“Folhas de Outono” — O Melhor Filme do Ano Segundo a Time

Um olhar poético sobre amor e humanidade em meio ao capitalismo tardio
O filme finlandês Folhas de Outono, dirigido por Aki Kaurismäki, não é apenas uma comédia romântica clássica, mas também uma reflexão profunda sobre a condição humana em um mundo marcado pelo consumo desenfreado e pelo descarte. Vencedor do Prêmio do Júri no Festival de Cannes e eleito o melhor filme do ano pela revista Time, o longa se destaca ao provocar o espectador a pensar sobre a moralidade do romance em tempos de guerra e desigualdade.

A cultura do descarte como pano de fundo
Vivemos em uma sociedade onde o valor de pessoas e objetos é medido por sua utilidade produtiva. Quando deixam de ser “úteis”, são simplesmente descartados. Essa lógica capitalista se manifesta de forma constante na narrativa de Folhas de Outono — desde os produtos vencidos que Ansa (Alma Pöysti) descarta no supermercado onde trabalha até os entulhos que Holappa (Jussi Vatanen) lida diariamente em seu emprego na construção civil.

O questionamento central que Kaurismäki coloca é se esse destino de obsolescência também se aplica às pessoas.
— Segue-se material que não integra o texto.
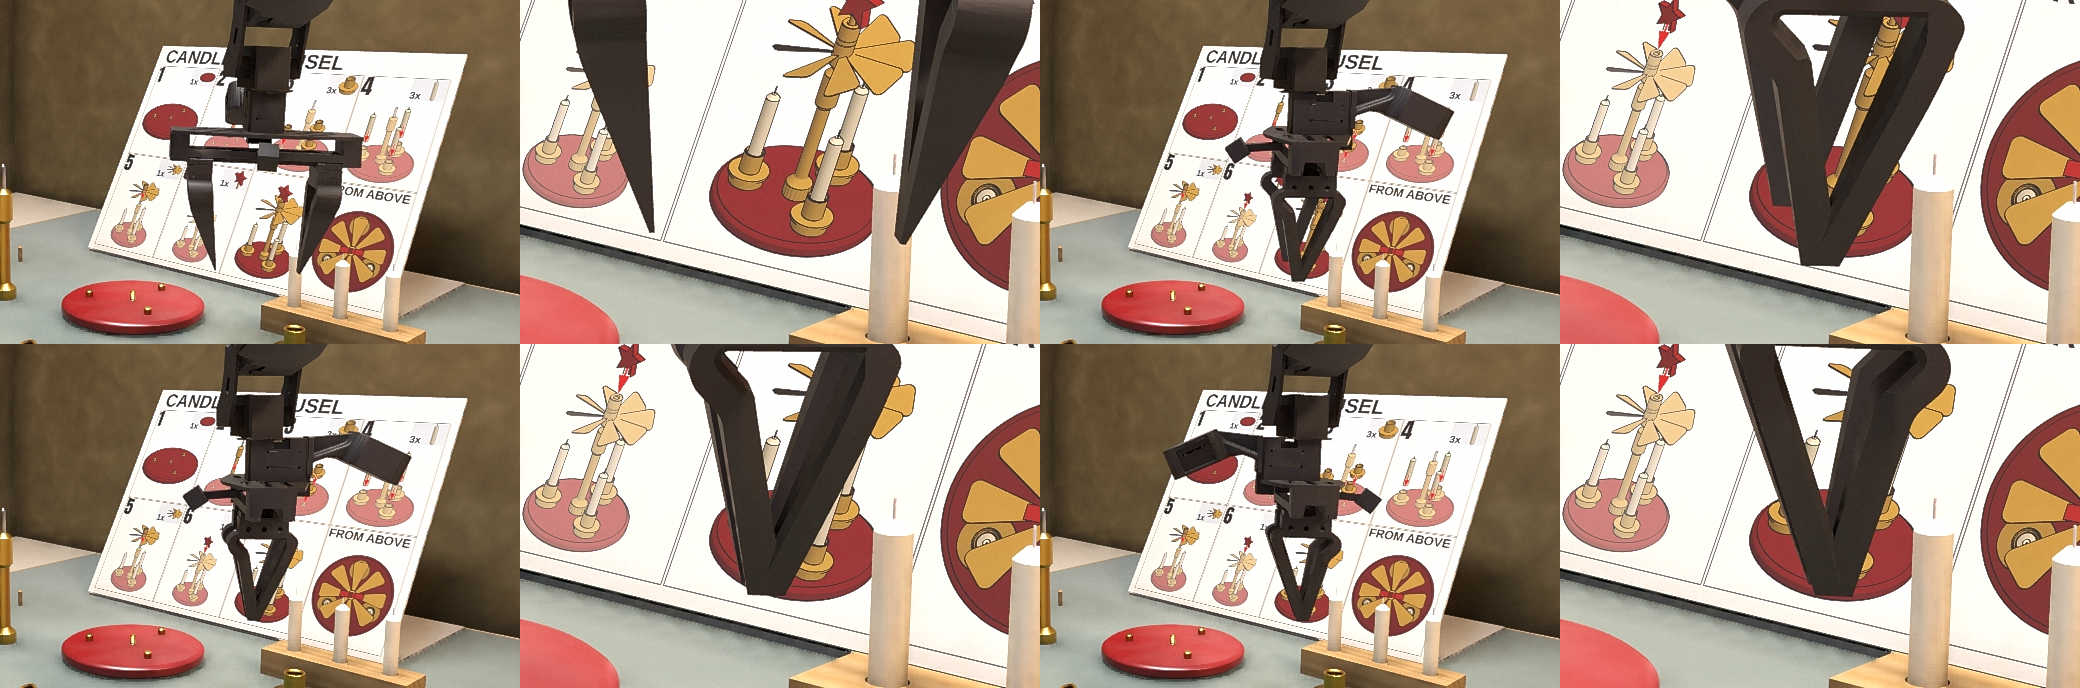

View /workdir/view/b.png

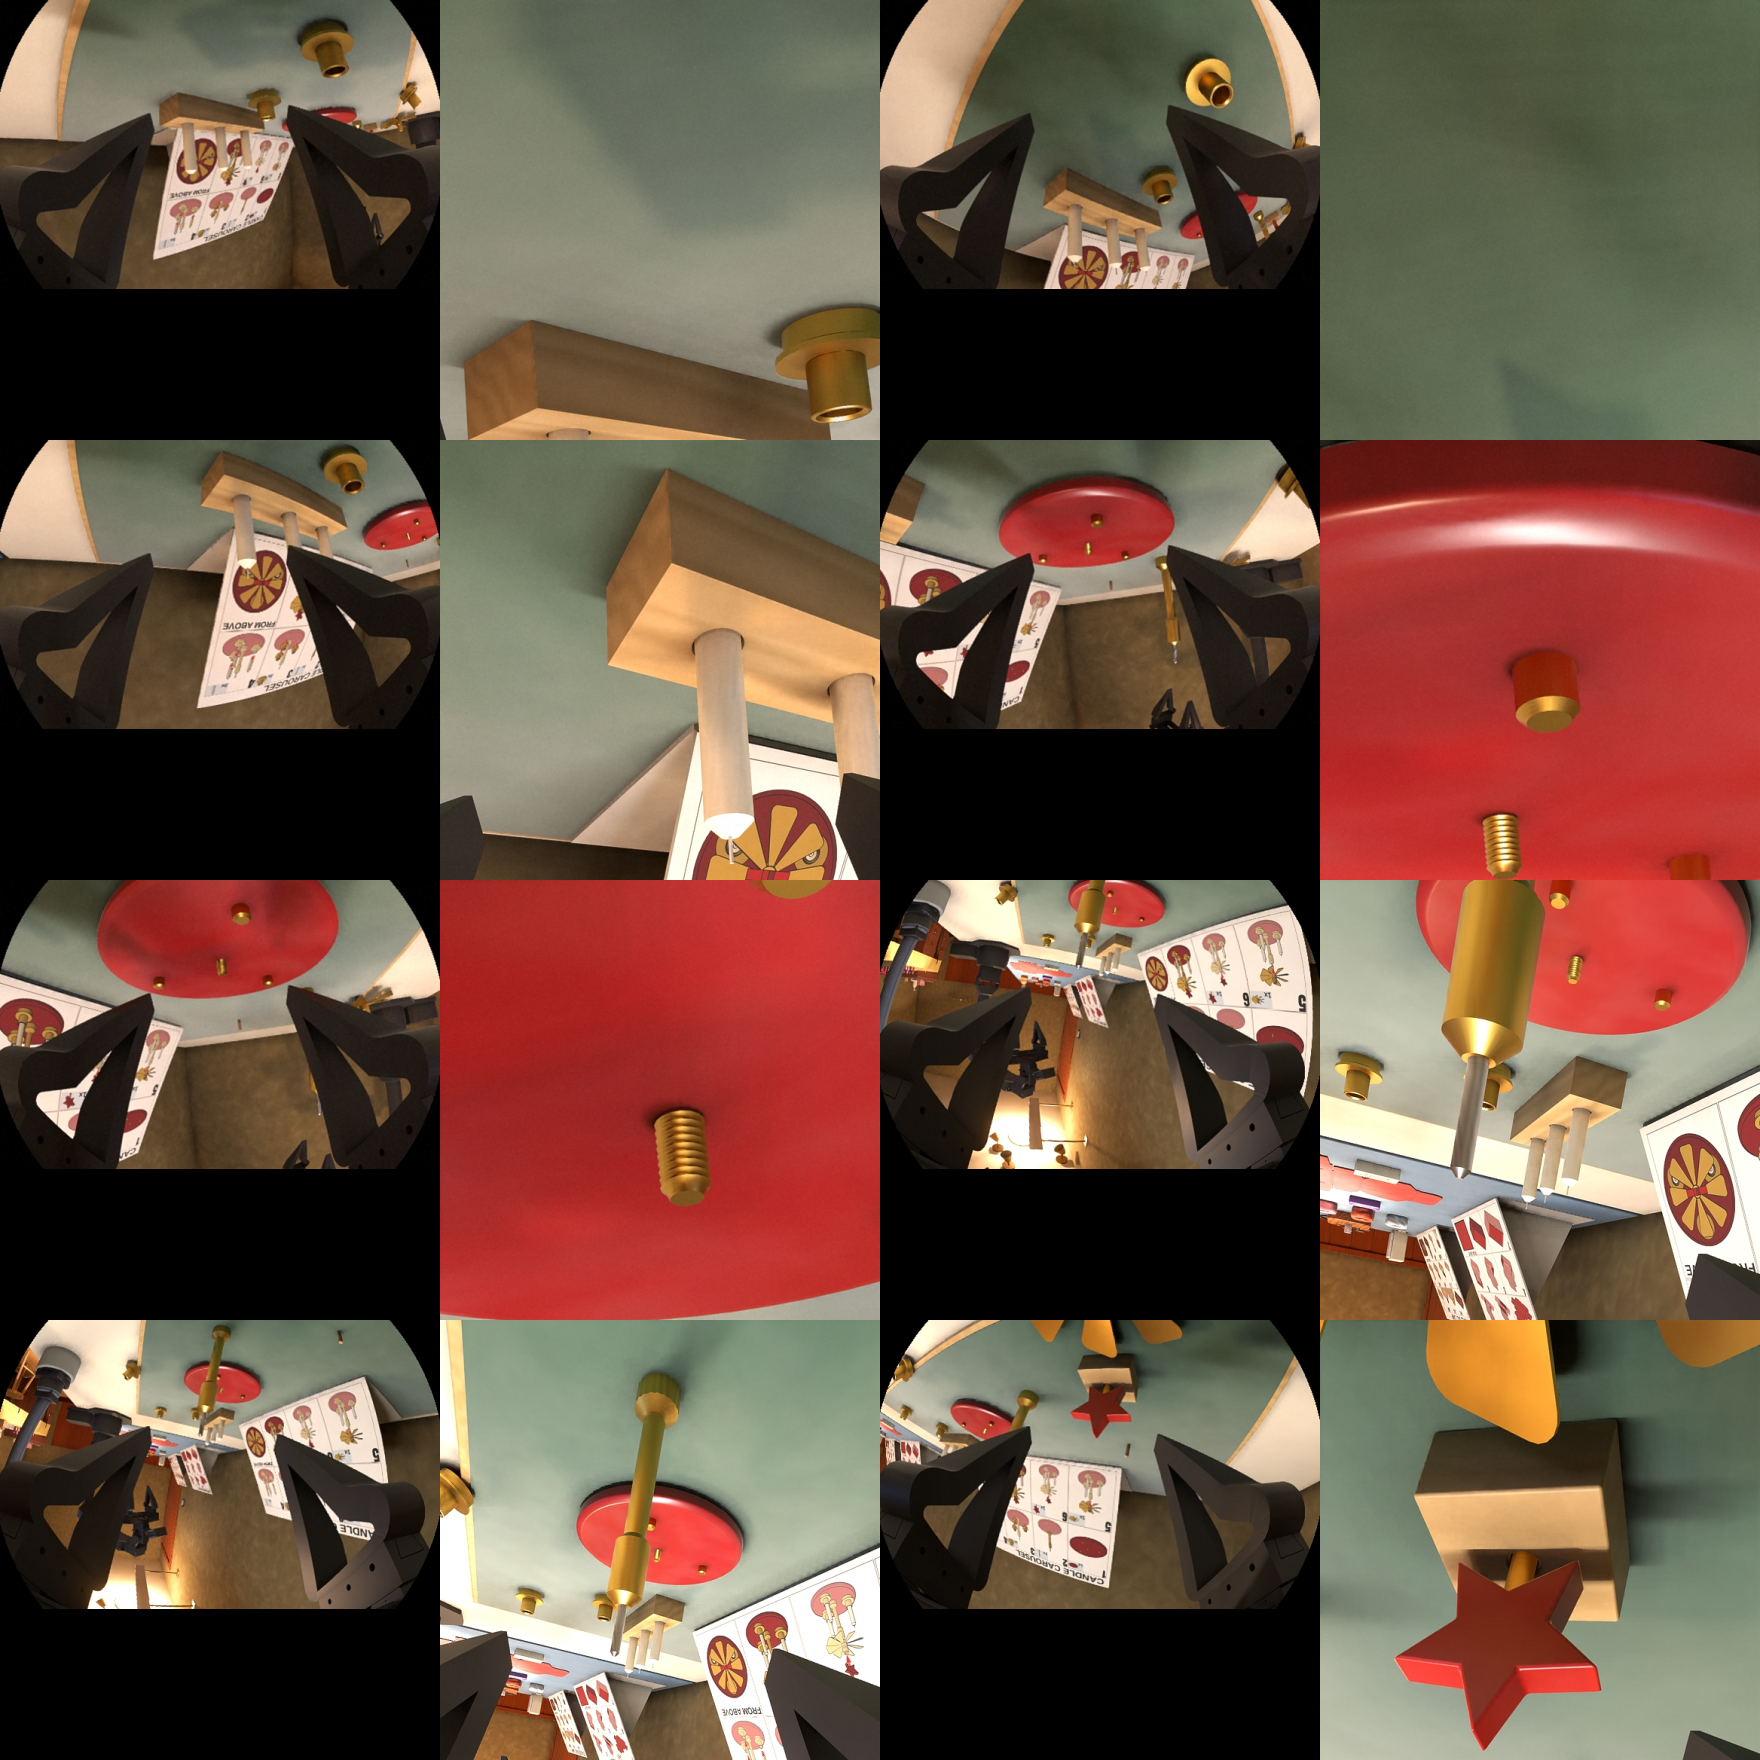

Ansa e Holappa, trabalhadores invisíveis à margem da sociedade, seriam apenas engrenagens descartáveis ou também merecem amor, poesia e dignidade para além da sobrevivência?

Amor em tempos de capitalismo tardio
Mais do que indagar se existe amor em Helsinki, o filme pergunta se é possível amar em um mundo onde tudo é regido pela lógica do capital. A partir desse ponto, Folhas de Outono constrói uma narrativa que é tanto um romance delicado quanto um retrato social pungente.

Ansa, funcionária de supermercado, leva uma vida mecânica e solitária até ser demitida por levar um sanduíche vencido. Holappa, pedreiro e alcoólatra, usa o humor ácido como escudo contra a própria dor. Ambos vivem imersos em uma melancolia resignada até que um encontro casual desperta o desejo de algo maior do que apenas pagar contas.

Homenagem ao cinema clássico
A estrutura narrativa segue o formato tradicional das comédias românticas, com separações e reencontros, e até um momento clássico em que Holappa perde o número de telefone de Ansa anotado em um pedaço de papel. Kaurismäki homenageia mestres como Charles Chaplin, com referências diretas a obras como Luzes da Cidade e Luzes da Ribalta, especialmente na cena final.

Reflexão ética e política
O que diferencia Folhas de Outono é a inquietação ética que atravessa sua trama. Em um mundo onde hospitais são bombardeados e crianças morrem em conflitos, qual é a moralidade de contar uma história de amor entre dois personagens brancos em uma cidade tranquila? A resposta que o filme oferece é simples, porém poderosa: a arte e a beleza são essenciais, sobretudo quando tudo ao redor insiste na feiura e na barbárie.

Encontrando poesia no cotidiano
Os cenários centrais — um supermercado e um canteiro de obras — representam pilares do capitalismo e, à primeira vista, parecem desprovidos de poesia. Kaurismäki, porém, encontra lirismo nesses espaços, revelando a humanidade de quem vive e trabalha ali. Isso é reforçado pelas interpretações sutis de Pöysti e Vatanen, pelo roteiro de diálogos cortantes e por uma trilha sonora marcante que acompanha toda a narrativa.

A força da música
As canções desempenham papel tão importante que o longa se aproxima de um musical nórdico. A trilha inclui desde baladas pop finlandesas que remetem a um “Roberto Carlos de Helsinki” até a performance da banda feminina Maustetytöt, cuja música Syntynyt suruun ja puettu pettymyksin (“Nascida na tristeza e vestida de decepção”) sintetiza, de forma melancólica, o espírito proletário sob o capitalismo tardio.

Folhas de Outono é, portanto, mais do que uma história de amor. É uma declaração sobre a necessidade de preservar a beleza e a arte como resistência, mesmo quando o mundo parece se encaminhar para o caos.